Isso não quer dizer, todavia, que tudo está no mesmo balaio de gatos. Existem peculiaridades em cada gênero que permitem certa classificação. Estes itens poderão variar de acordo com a base bibliográfica, mas vou procurar me ater aos mais triviais.

Lembrando que, como disse antes, podemos verificar alguns conceitos, mas nenhuma resposta será plenamente satisfatória.

edições de frankenstein
Edições de Frankenstein, de Mary Shelley – Ikon Gallery, Birmingham

Vou começar de cima para baixo: o romance. Parafraseando o guru Ricardo Ramos Filho, boa parte dos iniciantes na arte escrita começa pelos contos, entendendo que o romance é o gênero mais complexo. Pasmem: o romance seria o que lhe confere mais facilidade, visto que não há limites.

Ao falar em “limites”, não estou me referindo apenas a número páginas, mas principalmente à estrutura do gênero.

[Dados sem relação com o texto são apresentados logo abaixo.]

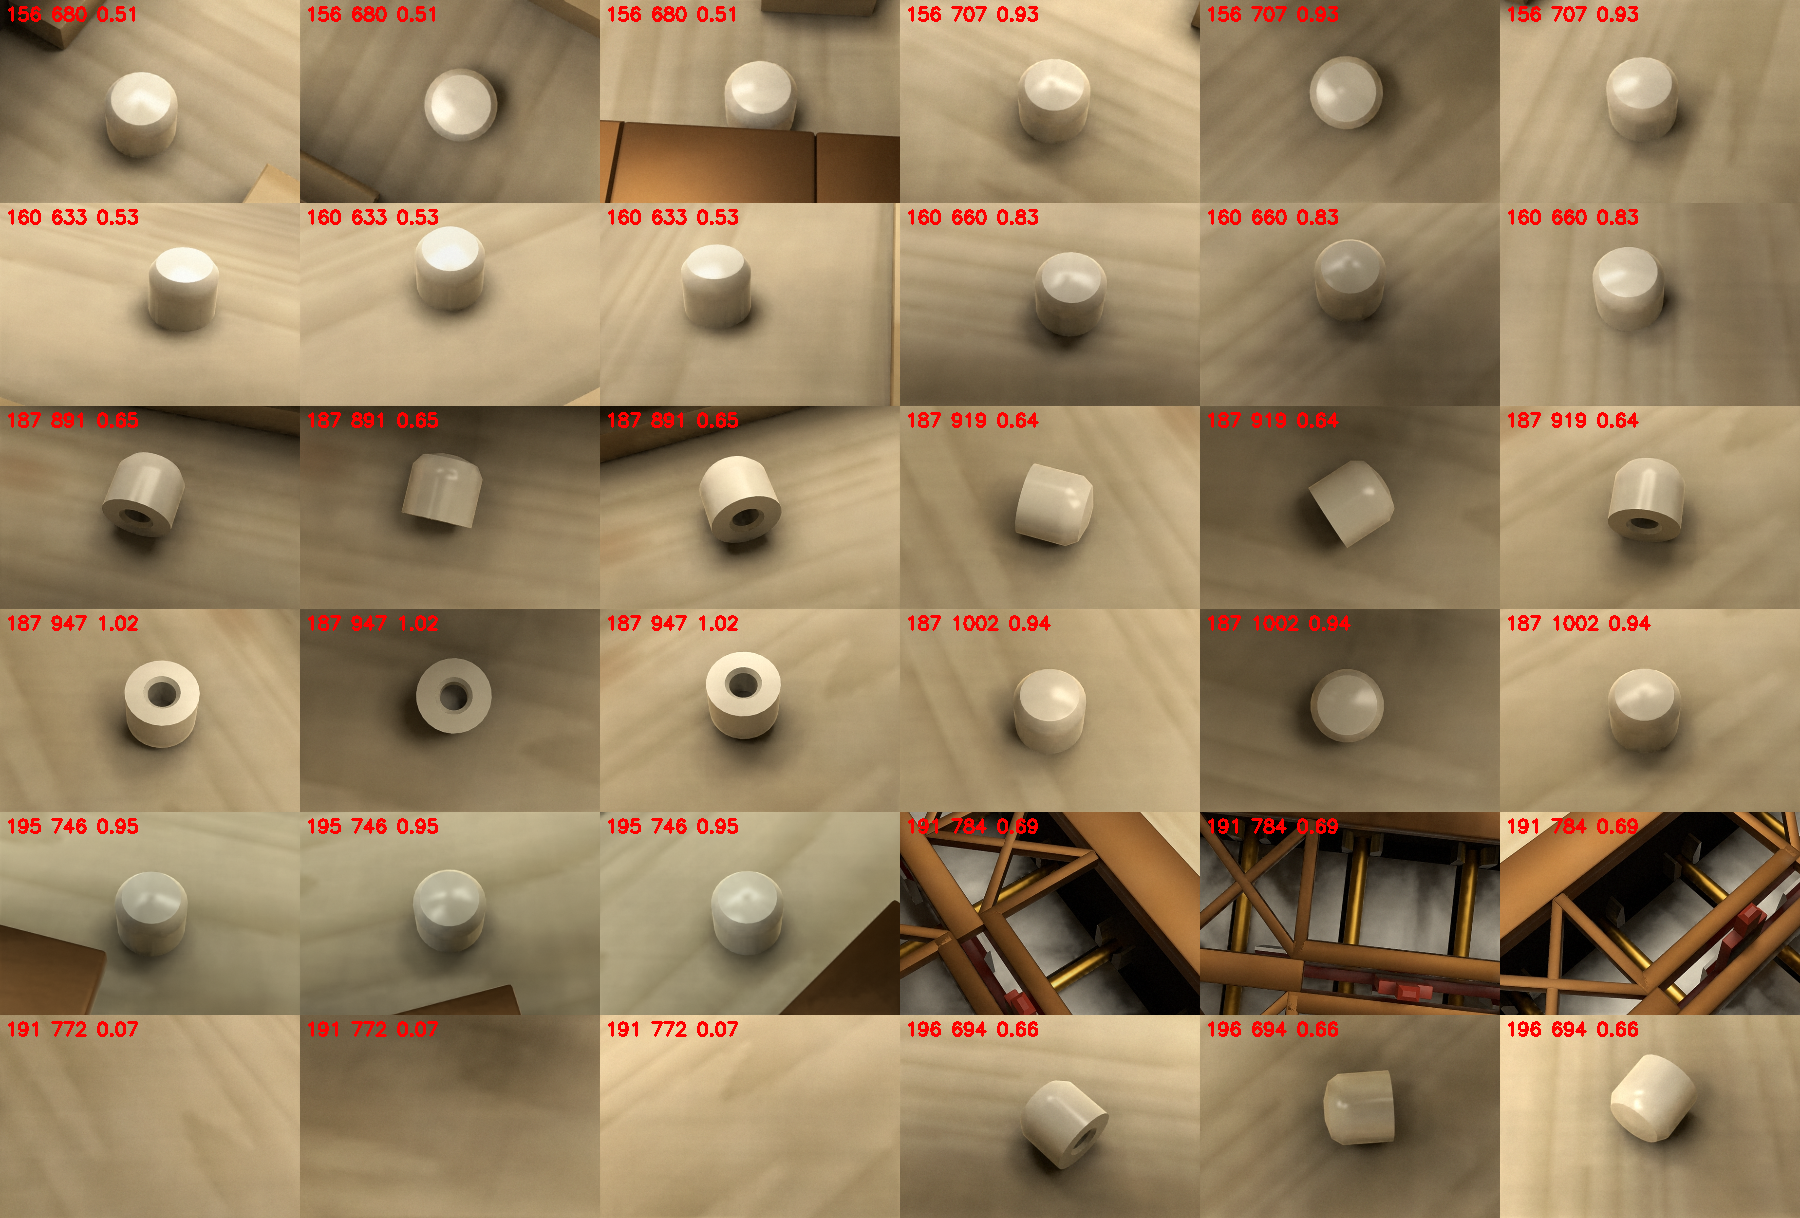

A quantidade de páginas é apenas uma característica que serve à questão da identificação.

“A palavra ‘romance’ deve ter-se originado do provençal romans, decorrente da forma latina romanicus, derivada de romanus, (‘pertencente a Roma’); ou teria vindo de romanice, que entrava na composição de romanice loqui (‘falar romanico’,’falar romance’, latim estropiado no contato com os povos conquistados por Roma), em oposição ao latine loqui (‘falar latino’, a língua empregada na região do Lácio e arredores).”
(MOISÉS, Massaud. A Criação Literária: Poesia e Prosa. São Paulo. Cultrix.)

Características mais comuns:

  • Tem mais de uma linha narrativa, tramas e subtramas

    A meu ver, este é o ponto principal que caracteriza o gênero. Várias tramas, entrelaçadas ou não, compostas de forma independente, alternando seu foco durante a narrativa. Em Os irmãos Karamazov, apesar de Dostoievski citar diretamente quem é o protagonista, o romance cobre histórias de vários personagens, entrando no cotidiano de cada um.

  • Permite digressões à vontade

    A digressão é aquela mudada de assunto ou aquela filosofada ou ainda aquela tendência à crônica que alguns autores demonstram. Clarice Lispector abusava deste recurso sem piedade. E, claro, com inigualável talento.

  • Alternância de pontos de vista e narradores

    Uma vez que várias histórias estejam sendo contadas independentemente, é quase natural a alternância de pontos de vista da narrativa. Hora sob o de um personagem, hora sob o de outro. Há romances, inclusive, que contam a mesma história várias vezes, sob diferentes pontos de vista. A mudança de narração também é comum quando, por exemplo, um personagem introduz uma subtrama contando uma história.

Mais uma vez: isso não são regras. Nada impede que uma novela ou um conto ou até uma poesia – que o diga Marcelino Freire – contenham estas características. Embora, por amostragem, perceba-se que esses têm sido os divisores do joio do trigo.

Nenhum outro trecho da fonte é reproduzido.